16 言葉

 天才科学者ルッカ様は今日もゆく。

 とかいいつつ今日も今日とてシルバード搭乗だ。
 暇で暇でしょうがないから……気は向かないが彼を誘ってみた。

「ジャキ、しりとりしましょう」
「……は?」
 即呆れたような声が返ってきた。
「そもそも、しりとりというのは…?」
「げっ、あんた、しりとりも知らないわけ!? うそぉ」
「…悪かったな」
 そっぽを向いて拗ねてしまうジャキ――こと、魔王。
「べ、べつに悪いってわけじゃないわよ。いい、しりとりっていうのはね、単なる言葉遊びよ。前の人の言った言葉の最後の音を語頭にもつ言葉を順々に言い合うってだけの遊び」
「…何か意味はあるのか?」
 眉間に皺寄せ、彼は言う。
「意味がなきゃいけないわけ?」
 私は苛々と返す。
「無益なことはしたくないのだがな…」
 ぼうっと窓の外なんか眺めながら魔王氏は呟く。
「つーまーんーなーいーのーよッッ! 暇なの! 暇死しそうなの! これでおわかり!?」
「…よく分かったが何故俺なんだ」
「あんたしかいないのよ。

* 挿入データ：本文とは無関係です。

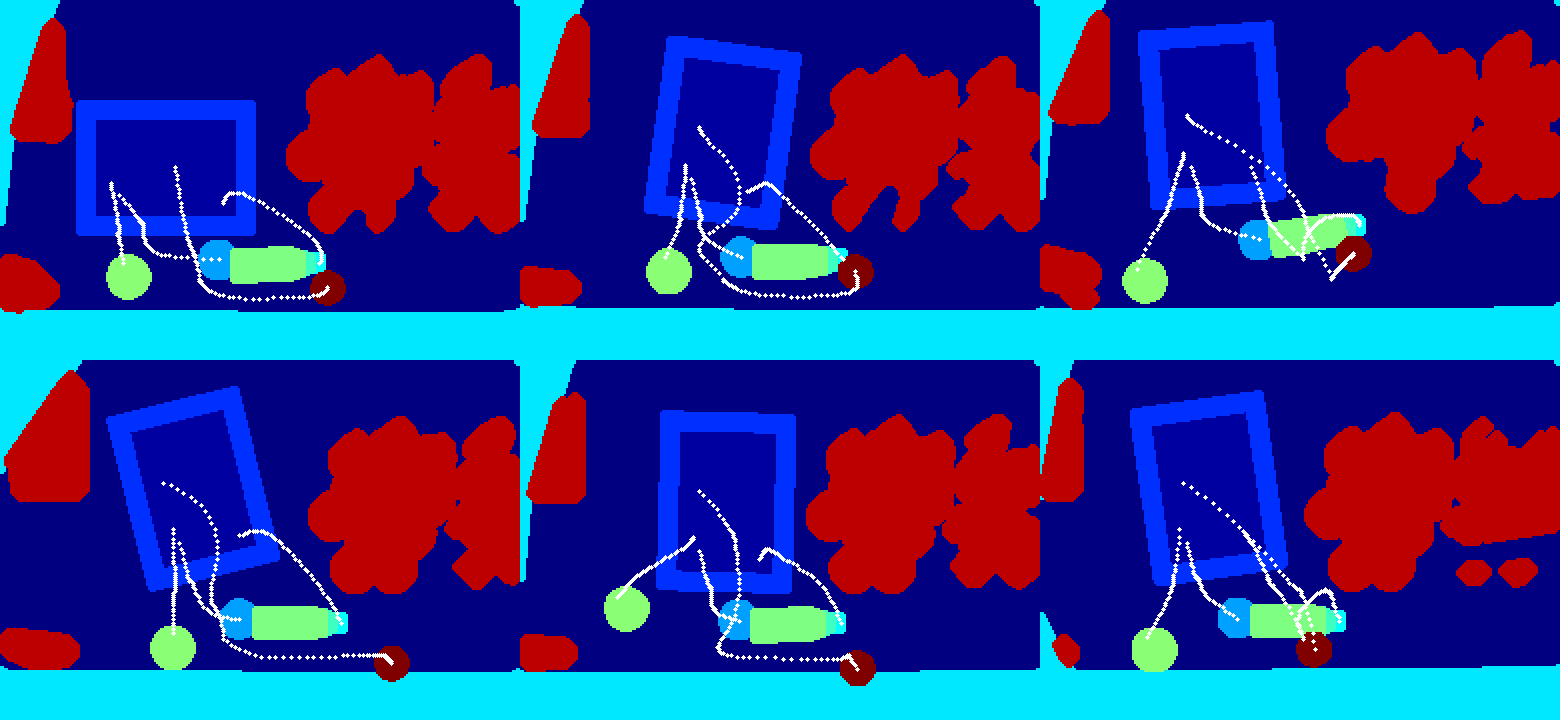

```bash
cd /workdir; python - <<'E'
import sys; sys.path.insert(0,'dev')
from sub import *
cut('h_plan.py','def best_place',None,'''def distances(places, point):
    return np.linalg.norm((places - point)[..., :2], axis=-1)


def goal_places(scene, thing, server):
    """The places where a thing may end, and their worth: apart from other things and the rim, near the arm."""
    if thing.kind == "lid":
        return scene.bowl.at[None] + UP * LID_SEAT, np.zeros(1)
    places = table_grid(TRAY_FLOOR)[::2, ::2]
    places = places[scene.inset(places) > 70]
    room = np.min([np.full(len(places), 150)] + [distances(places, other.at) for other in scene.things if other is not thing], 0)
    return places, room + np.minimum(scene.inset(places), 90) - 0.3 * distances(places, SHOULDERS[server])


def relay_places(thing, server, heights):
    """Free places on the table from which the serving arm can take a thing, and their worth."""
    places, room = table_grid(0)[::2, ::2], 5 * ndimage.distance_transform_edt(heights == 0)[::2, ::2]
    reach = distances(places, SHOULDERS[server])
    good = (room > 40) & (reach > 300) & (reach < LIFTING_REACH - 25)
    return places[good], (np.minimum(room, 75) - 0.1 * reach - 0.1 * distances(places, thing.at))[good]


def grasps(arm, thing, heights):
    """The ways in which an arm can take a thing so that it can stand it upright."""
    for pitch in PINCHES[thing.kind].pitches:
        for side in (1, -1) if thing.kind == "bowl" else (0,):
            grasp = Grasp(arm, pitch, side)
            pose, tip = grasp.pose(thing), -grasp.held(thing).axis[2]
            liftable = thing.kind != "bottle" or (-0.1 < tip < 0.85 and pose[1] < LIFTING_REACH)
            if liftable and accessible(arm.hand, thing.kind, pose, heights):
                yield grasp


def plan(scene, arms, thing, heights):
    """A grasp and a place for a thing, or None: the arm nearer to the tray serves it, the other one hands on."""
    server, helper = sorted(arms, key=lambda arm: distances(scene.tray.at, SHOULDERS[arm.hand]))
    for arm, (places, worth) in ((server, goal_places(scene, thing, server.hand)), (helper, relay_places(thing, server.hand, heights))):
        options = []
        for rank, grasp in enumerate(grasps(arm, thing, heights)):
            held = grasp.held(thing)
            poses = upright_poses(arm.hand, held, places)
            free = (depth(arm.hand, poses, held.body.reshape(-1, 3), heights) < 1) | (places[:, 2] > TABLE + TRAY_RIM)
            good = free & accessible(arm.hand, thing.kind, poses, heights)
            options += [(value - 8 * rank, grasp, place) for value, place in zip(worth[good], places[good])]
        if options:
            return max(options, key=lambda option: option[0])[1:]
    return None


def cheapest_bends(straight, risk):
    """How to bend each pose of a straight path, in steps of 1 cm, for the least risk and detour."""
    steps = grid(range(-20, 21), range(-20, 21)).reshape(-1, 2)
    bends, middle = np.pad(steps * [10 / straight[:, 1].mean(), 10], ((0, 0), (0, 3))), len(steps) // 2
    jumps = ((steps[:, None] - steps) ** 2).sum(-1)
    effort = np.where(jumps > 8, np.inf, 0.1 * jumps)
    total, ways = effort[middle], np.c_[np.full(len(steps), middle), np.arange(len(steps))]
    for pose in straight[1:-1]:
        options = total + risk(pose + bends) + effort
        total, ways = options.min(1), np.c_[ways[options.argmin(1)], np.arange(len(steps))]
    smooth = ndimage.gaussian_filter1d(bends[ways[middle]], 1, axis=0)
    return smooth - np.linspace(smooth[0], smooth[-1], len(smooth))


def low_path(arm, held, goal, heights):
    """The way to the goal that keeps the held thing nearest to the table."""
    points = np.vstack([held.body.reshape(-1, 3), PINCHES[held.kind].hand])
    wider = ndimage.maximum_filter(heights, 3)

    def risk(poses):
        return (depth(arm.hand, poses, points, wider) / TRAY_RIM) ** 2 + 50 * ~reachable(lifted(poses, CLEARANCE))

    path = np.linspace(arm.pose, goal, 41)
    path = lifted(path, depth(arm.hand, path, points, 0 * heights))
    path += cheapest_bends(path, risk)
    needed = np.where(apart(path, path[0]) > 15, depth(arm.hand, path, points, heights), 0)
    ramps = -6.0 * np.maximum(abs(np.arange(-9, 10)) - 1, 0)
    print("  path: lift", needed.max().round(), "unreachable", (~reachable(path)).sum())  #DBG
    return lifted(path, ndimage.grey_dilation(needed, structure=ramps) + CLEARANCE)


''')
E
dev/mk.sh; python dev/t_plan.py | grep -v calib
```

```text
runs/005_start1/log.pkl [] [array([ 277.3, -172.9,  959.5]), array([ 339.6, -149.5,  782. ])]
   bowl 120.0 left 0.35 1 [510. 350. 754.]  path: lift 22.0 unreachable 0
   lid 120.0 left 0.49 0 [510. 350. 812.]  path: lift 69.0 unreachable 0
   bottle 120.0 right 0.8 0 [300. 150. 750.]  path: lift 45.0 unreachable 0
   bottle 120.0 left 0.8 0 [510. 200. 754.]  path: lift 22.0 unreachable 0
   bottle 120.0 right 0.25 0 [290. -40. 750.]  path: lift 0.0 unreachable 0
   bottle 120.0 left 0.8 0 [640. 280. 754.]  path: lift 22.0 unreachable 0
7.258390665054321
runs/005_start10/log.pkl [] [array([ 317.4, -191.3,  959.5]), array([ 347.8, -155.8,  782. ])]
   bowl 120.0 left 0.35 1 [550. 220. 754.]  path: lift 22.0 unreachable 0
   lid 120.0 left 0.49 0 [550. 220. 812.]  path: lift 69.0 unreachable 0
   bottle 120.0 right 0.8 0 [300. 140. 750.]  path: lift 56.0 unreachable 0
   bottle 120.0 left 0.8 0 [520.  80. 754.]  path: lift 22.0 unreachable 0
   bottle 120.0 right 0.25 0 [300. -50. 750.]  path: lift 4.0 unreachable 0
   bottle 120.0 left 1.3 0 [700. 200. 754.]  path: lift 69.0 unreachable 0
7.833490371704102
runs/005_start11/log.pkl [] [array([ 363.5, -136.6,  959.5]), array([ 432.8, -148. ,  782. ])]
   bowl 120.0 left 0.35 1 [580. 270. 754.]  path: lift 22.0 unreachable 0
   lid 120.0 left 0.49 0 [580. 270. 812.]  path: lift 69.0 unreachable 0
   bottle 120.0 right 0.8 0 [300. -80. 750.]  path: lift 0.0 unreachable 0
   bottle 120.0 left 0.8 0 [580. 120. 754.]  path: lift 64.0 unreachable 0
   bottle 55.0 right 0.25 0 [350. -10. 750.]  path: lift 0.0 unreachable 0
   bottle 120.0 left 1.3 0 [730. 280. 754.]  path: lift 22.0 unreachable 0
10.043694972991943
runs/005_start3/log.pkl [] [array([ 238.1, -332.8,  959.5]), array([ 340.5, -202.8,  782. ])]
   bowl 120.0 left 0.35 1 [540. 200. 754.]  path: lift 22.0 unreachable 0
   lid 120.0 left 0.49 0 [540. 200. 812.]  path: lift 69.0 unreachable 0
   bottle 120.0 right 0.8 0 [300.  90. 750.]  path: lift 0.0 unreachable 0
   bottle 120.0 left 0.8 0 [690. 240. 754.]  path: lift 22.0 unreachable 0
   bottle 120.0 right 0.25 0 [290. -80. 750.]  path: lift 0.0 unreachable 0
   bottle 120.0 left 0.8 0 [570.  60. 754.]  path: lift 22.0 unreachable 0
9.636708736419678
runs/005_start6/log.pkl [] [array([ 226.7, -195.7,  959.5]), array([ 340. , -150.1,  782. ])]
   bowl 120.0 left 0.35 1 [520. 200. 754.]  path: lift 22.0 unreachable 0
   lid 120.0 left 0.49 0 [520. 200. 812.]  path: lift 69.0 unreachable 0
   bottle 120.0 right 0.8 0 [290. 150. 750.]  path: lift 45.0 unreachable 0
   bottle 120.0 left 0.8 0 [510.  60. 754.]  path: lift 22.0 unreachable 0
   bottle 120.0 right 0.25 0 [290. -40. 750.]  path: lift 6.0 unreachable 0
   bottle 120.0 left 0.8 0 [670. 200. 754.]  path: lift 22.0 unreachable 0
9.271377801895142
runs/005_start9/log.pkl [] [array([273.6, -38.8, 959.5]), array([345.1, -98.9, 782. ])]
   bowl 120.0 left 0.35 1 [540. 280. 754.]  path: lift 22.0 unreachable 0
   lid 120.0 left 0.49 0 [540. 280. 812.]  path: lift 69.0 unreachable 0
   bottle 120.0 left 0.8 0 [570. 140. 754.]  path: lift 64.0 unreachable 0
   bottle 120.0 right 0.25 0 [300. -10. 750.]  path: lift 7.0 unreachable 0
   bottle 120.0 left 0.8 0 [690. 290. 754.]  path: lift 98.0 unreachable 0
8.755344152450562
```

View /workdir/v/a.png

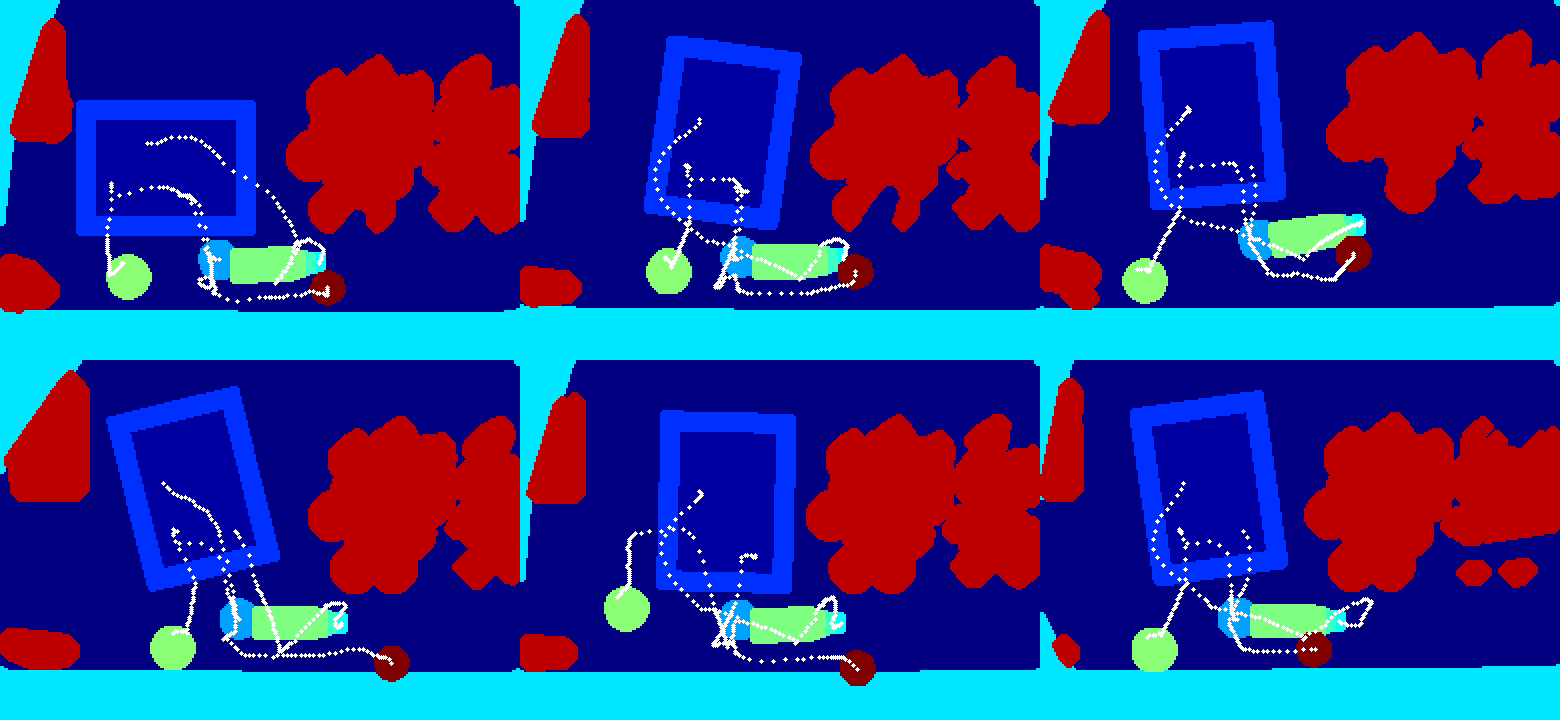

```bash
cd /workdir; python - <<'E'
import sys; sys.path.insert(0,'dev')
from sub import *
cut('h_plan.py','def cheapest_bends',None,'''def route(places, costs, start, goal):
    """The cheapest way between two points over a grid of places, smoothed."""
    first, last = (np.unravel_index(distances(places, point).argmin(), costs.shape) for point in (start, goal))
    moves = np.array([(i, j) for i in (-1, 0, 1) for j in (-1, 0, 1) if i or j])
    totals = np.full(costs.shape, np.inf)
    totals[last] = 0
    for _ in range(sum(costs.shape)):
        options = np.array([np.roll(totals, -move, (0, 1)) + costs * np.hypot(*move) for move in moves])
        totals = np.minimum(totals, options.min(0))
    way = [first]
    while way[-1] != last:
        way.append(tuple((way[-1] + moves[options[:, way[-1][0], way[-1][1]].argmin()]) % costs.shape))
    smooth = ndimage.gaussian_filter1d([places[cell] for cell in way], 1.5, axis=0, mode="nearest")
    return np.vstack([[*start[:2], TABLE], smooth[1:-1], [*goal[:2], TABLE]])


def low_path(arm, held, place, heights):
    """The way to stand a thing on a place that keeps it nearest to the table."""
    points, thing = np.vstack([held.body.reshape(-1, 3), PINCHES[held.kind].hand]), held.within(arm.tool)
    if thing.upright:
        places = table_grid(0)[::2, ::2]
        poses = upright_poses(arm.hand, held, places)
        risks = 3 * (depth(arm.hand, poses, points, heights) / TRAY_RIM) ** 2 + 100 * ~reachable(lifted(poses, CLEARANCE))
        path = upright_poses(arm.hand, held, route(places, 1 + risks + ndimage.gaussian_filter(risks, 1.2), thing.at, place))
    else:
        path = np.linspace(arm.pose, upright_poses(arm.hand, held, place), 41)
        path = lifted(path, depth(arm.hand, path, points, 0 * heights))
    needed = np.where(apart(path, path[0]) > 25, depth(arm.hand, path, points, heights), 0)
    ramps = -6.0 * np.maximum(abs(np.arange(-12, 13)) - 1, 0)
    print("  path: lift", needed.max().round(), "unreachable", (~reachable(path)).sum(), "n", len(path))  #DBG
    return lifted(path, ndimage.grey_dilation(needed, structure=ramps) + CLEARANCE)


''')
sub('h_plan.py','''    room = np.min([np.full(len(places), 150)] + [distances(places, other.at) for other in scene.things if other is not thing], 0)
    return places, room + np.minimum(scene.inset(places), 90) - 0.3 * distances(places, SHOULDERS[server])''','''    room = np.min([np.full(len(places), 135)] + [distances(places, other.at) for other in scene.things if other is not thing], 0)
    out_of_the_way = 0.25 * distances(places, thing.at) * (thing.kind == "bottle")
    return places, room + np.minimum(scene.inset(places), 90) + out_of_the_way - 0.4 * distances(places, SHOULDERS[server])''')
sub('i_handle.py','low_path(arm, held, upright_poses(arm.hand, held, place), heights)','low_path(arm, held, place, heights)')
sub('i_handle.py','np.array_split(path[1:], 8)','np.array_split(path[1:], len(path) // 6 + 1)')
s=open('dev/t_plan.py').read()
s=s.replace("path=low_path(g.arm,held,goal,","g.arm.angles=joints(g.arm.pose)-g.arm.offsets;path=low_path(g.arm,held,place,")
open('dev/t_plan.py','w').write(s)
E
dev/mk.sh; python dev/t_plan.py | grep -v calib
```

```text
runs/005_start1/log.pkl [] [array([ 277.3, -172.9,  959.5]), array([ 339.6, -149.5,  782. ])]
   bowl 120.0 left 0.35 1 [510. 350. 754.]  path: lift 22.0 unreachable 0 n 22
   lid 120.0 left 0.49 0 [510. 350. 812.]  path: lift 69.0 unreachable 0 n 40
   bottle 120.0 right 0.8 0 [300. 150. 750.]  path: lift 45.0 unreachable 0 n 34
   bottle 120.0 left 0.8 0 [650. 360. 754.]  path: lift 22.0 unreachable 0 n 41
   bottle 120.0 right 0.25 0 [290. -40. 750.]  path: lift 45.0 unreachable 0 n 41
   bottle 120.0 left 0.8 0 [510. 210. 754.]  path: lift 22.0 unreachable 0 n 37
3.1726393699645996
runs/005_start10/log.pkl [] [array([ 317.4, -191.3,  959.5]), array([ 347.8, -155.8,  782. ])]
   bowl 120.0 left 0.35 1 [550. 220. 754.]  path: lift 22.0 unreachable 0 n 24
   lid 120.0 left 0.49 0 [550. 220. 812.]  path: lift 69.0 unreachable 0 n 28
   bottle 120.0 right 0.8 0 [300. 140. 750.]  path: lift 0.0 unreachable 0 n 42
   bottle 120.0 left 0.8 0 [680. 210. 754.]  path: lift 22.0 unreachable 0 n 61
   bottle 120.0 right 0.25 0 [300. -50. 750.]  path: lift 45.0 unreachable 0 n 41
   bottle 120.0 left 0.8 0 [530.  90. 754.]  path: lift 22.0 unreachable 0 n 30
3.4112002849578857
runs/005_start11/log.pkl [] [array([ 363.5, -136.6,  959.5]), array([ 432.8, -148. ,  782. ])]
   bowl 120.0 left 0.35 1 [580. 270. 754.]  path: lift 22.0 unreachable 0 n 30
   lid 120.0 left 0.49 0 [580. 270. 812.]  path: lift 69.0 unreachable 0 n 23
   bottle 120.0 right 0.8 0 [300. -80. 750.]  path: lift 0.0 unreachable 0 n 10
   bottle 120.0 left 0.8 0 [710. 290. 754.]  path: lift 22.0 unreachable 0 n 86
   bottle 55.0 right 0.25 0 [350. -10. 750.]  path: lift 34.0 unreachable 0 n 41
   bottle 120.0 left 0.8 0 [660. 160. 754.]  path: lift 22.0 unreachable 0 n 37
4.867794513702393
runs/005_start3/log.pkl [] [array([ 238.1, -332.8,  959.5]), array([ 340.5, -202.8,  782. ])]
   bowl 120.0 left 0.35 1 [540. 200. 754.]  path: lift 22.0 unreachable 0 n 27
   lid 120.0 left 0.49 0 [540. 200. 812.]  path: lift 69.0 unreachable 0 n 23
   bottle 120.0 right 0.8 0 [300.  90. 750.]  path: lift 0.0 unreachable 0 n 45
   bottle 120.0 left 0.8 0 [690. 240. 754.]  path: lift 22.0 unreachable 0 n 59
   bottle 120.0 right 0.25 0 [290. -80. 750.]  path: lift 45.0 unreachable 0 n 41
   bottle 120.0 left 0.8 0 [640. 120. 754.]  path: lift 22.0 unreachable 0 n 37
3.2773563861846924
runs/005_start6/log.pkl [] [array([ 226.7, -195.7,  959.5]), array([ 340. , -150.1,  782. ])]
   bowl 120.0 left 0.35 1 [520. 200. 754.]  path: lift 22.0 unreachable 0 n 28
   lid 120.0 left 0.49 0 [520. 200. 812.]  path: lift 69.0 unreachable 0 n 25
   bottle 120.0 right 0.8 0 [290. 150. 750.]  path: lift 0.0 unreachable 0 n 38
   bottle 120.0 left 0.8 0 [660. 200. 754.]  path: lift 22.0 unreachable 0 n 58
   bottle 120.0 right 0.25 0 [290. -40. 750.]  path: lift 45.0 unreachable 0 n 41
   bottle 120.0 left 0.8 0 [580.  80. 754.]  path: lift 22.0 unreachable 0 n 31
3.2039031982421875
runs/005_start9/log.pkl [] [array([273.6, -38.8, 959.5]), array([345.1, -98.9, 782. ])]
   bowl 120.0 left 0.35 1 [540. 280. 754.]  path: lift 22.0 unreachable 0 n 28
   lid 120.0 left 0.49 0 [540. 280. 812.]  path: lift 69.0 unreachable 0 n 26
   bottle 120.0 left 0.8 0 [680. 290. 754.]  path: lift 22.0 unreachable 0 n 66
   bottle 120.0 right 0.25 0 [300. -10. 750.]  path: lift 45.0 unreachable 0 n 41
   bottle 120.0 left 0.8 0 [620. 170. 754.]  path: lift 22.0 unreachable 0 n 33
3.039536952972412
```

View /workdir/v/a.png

ロボは操縦で精一杯だし」
「……まあ、よかろう」
 かくしてしりとり大会は始まったとか、なんとか。


「じゃあ私からいくわよ。しりとり!」
「利害一致」
「ちー…塵」
「理想体型」
「えーと……意味」
「未開拓」
「く…く…栗」
「利子返済」
「えー、イバラ」
「乱暴狼藉」
「きー…霧!」
「理解」
「いなせ!」
「世相」
「う、上っ」
「栄枯」
「こ…根拠!」
「恐怖」
「鮒!」
「なじる」
「類似!」
「自動加速」


「次はどうした?」
 魔王氏訊ねる。
 私はだんまり。
「…ネタ切れか」
ふいっとそっぽを向く魔王氏。
「…あっ…んたねえ、かわいくないわよ言葉が! 何よ乱暴狼藉とか利害一致とか!」
「…これじゃいけないのか?」
 眉間に皺寄せ魔王様。
「なんか微妙な気持ちになってくるのよ! はいもう1回やり直しよ! まったくっ」
「…かわいくない…と」
 魔王氏はなにやら考え込んだようであった。

「しーりーとーりっ」
「…リス」
「スイカ!」
「可憐な少女」
「じょっ…ジョッキ」
「狐」
「根っこ」
「コアラ」
「らぁ…ラッパ」
「パンダ」
「だ、ダイス」
「スズメ」
「メカ」
「風見鶏」
「利子」
「鹿」


「…またか」魔王氏溜息。「これ以上はもういいだろう」
 …違う…違うわ。
「ちょっと待って」
 魔王氏の肩を引っ掴む。「今回の言葉は何なわけ」
「…可愛くないというから可愛いようなものを言ってみた」
「……」
 天才科学者脱力。
「…いけないのか?」
 ジャキさんなにかズレてます。

 カエル、あなたの仇敵・魔王ジャキさん多分天然。